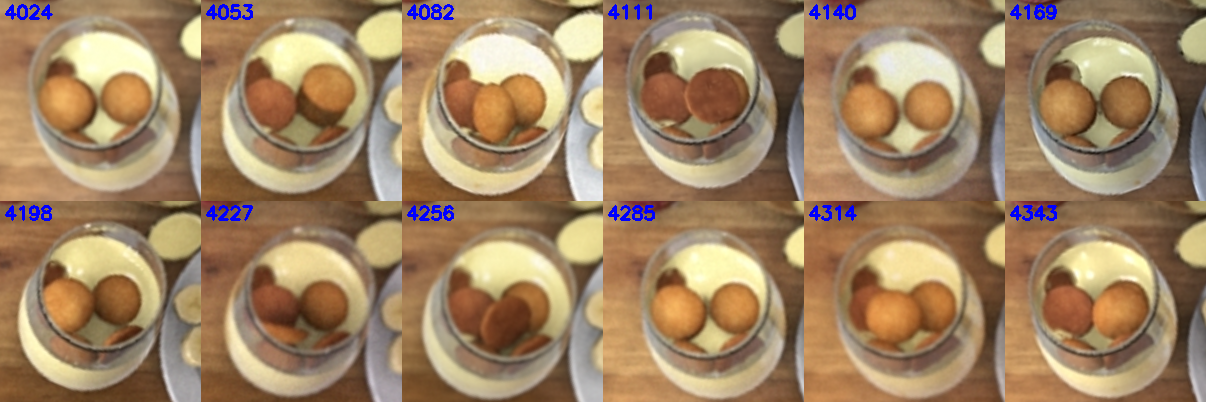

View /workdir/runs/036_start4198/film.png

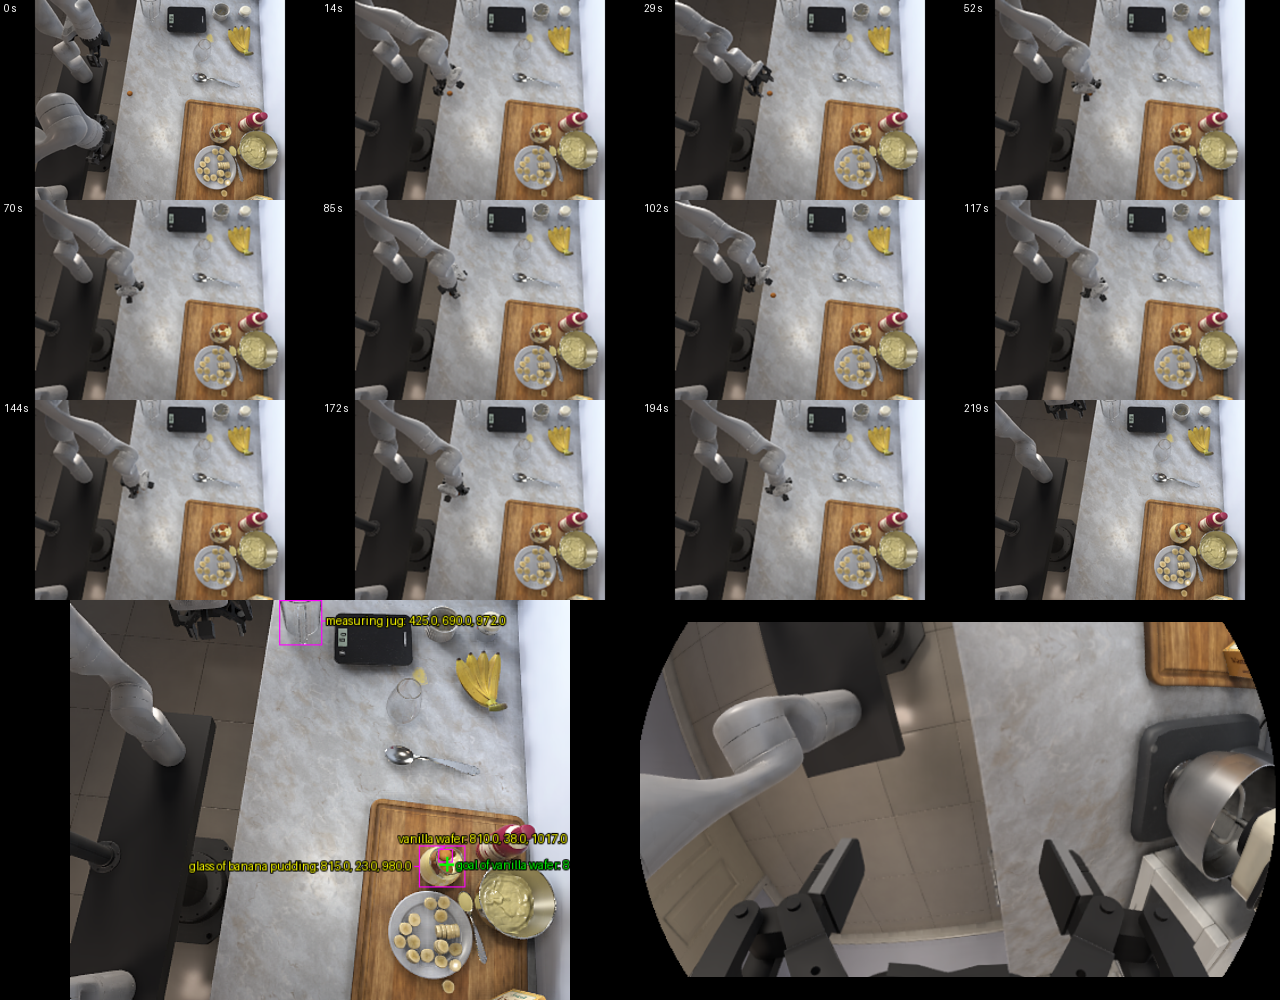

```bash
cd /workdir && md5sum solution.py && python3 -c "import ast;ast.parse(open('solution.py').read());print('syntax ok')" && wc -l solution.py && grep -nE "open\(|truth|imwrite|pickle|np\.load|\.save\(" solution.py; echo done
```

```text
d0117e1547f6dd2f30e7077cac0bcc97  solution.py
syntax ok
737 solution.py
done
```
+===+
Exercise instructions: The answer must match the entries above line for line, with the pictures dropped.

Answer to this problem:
View /workdir/runs/036_start4198/film.png


```bash
cd /workdir && md5sum solution.py && python3 -c "import ast;ast.parse(open('solution.py').read());print('syntax ok')" && wc -l solution.py && grep -nE "open\(|truth|imwrite|pickle|np\.load|\.save\(" solution.py; echo done
```

```text
d0117e1547f6dd2f30e7077cac0bcc97  solution.py
syntax ok
737 solution.py
done
```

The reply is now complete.